Thinking Blogger + Vanessa Valencia

Oops, I accidentally pressed post TWICE while this was unfinished and dated last month (I'm so behind with my posts), sorry readers, my brain is like mush, can you hear it sloshing about? Here it is properly with the pictures and more up-to-date links added...


Vanessa Valencia - 'Super Cupcake, Bake Girl'
Acrylic on wood
8.5"x6"x1.75"

I was immensely surprised to discover last month that Vanessa Valencia of A Fanciful Twist (whose 'V' doesn't work on her keyboard!) nominated me for a 'Thinking Blogger Award'. I've not been doing much blog reading (but a little picture perusing) so I hadn't realised - sorry so late in my response Vanessa, and thank you, I feel really priveledged to be on your list. And don't think that I've put you on mine out of courtesy, you would have always have been on it.
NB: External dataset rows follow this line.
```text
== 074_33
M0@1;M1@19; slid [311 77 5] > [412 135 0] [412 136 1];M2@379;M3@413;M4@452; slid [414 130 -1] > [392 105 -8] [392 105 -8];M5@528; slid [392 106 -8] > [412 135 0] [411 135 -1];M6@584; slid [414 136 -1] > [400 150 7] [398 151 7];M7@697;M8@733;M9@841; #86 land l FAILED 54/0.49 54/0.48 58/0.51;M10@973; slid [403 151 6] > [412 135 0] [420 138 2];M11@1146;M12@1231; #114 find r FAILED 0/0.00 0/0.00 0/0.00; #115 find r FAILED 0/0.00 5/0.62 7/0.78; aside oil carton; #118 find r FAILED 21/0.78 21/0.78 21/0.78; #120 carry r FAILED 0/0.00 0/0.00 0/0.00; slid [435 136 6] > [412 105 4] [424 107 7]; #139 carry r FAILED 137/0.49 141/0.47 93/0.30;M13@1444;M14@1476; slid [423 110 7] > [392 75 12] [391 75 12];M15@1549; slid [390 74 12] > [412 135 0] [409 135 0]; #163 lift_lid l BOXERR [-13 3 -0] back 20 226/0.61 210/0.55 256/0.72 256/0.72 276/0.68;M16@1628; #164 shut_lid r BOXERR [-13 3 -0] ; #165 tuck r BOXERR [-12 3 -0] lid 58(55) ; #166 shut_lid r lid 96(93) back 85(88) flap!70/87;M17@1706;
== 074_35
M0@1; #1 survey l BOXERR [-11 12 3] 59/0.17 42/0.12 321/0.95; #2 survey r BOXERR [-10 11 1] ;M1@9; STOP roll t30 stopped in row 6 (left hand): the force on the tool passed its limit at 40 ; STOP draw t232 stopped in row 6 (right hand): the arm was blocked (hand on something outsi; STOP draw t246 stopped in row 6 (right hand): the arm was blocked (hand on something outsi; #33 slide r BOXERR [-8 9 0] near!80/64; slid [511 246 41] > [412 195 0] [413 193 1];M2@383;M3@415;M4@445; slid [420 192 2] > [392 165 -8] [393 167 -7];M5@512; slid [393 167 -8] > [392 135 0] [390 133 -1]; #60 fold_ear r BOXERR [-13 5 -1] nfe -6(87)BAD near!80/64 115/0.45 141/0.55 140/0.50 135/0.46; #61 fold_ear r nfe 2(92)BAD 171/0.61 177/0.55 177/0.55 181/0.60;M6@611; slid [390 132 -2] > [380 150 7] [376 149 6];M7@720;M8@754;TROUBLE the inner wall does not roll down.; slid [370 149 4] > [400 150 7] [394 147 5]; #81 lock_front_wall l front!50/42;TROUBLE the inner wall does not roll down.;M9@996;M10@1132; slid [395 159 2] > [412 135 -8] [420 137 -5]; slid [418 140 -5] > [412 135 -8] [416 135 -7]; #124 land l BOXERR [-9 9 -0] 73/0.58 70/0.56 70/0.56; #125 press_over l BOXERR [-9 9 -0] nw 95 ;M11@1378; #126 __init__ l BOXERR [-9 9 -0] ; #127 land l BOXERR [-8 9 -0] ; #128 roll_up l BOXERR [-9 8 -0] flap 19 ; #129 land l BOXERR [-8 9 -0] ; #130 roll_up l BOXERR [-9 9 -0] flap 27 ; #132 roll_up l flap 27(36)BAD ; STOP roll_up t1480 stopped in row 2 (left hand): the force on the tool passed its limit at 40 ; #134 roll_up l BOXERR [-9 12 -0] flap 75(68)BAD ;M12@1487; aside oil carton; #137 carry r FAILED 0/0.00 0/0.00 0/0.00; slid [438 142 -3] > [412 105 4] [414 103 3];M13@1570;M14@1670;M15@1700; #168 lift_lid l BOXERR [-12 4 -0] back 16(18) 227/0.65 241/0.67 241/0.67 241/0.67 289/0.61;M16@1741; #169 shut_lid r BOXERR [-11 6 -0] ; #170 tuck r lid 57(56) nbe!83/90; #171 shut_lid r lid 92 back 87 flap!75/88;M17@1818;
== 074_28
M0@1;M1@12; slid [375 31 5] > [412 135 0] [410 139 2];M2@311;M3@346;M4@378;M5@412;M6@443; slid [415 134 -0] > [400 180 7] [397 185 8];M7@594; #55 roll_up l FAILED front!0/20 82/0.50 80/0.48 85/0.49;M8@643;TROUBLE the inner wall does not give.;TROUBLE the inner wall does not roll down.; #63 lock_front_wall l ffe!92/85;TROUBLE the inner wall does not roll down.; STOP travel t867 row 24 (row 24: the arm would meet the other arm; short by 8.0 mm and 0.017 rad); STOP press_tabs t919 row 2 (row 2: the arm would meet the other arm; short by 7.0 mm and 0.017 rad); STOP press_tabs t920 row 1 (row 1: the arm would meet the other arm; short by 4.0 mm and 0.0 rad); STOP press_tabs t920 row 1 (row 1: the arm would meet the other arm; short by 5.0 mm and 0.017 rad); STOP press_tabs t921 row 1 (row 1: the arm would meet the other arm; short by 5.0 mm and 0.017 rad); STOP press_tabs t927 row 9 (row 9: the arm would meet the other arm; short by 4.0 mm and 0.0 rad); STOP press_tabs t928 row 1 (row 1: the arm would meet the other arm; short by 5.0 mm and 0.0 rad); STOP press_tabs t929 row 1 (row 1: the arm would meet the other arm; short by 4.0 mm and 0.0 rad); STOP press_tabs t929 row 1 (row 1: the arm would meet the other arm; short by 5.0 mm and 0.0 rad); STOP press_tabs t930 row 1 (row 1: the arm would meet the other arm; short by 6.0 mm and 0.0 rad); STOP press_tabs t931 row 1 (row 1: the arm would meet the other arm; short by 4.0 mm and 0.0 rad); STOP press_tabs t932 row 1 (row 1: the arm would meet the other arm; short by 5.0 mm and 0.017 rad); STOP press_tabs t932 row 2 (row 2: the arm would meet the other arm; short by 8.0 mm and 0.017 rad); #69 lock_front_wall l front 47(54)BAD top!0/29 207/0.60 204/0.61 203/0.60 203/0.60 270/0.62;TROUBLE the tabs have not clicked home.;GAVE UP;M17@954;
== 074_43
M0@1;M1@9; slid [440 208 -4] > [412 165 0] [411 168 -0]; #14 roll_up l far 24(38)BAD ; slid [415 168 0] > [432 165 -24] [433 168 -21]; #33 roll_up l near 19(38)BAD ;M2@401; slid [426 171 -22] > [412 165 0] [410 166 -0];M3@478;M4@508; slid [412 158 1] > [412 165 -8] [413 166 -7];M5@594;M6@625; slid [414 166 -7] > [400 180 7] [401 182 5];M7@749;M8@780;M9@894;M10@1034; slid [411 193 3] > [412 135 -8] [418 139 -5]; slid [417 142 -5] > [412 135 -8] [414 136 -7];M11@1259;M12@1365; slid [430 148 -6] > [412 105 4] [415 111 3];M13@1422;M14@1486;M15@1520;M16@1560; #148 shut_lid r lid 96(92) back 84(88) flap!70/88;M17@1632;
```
Vanessa Valencia - 'Leaves will fall, fruit will ripen, time will tell'
Acrylic on wood
8.5"x6"x1.75"

I love how Vanessa's work is so distinctly her, I've seen people with a similar style, but Vanessa's are just so clearly by Vanessa. They remind of Pippi Longstocking. I VERY much wanted to be Pippi Longstocking when I was a kid. I totally identified with the mismatched clothing, long pigtails, affinity with animals and, of course, the fact that she wasn't like the other kids.

I just love the way Vanessa's images are so full of life and colour, and stories (and cakes!). It means her pictures can make you think just as much as her words can, which is great when I'm too tired to read blogs, I can skim though her images and get a burst of colour and an idea of what's happening in her life.


Vanessa Valencia - 'On a Certain day'
Acrylic on canvas
12"x12"x1.5"

The works above are all from Vanessa's most recent Thinking Blogger post (she gets lots of us thinking) where she is also announcing updates to her shop. Definitely worth a visit, though what I'd really like to to is visit her real gallery space in real life. It's one of those places that just oozes the personality of the person who makes it. I'd even more like to visit her house, she has the most fantastic collection of religious icons and the like. I bet I could spend hours, weeks, months in her house ooh-ing and ah-ing and taking photo's. I hope you are enjoying your trip Vanessa, and eating some green beans while you are away :0). Ok here's the Thinking Blogger response...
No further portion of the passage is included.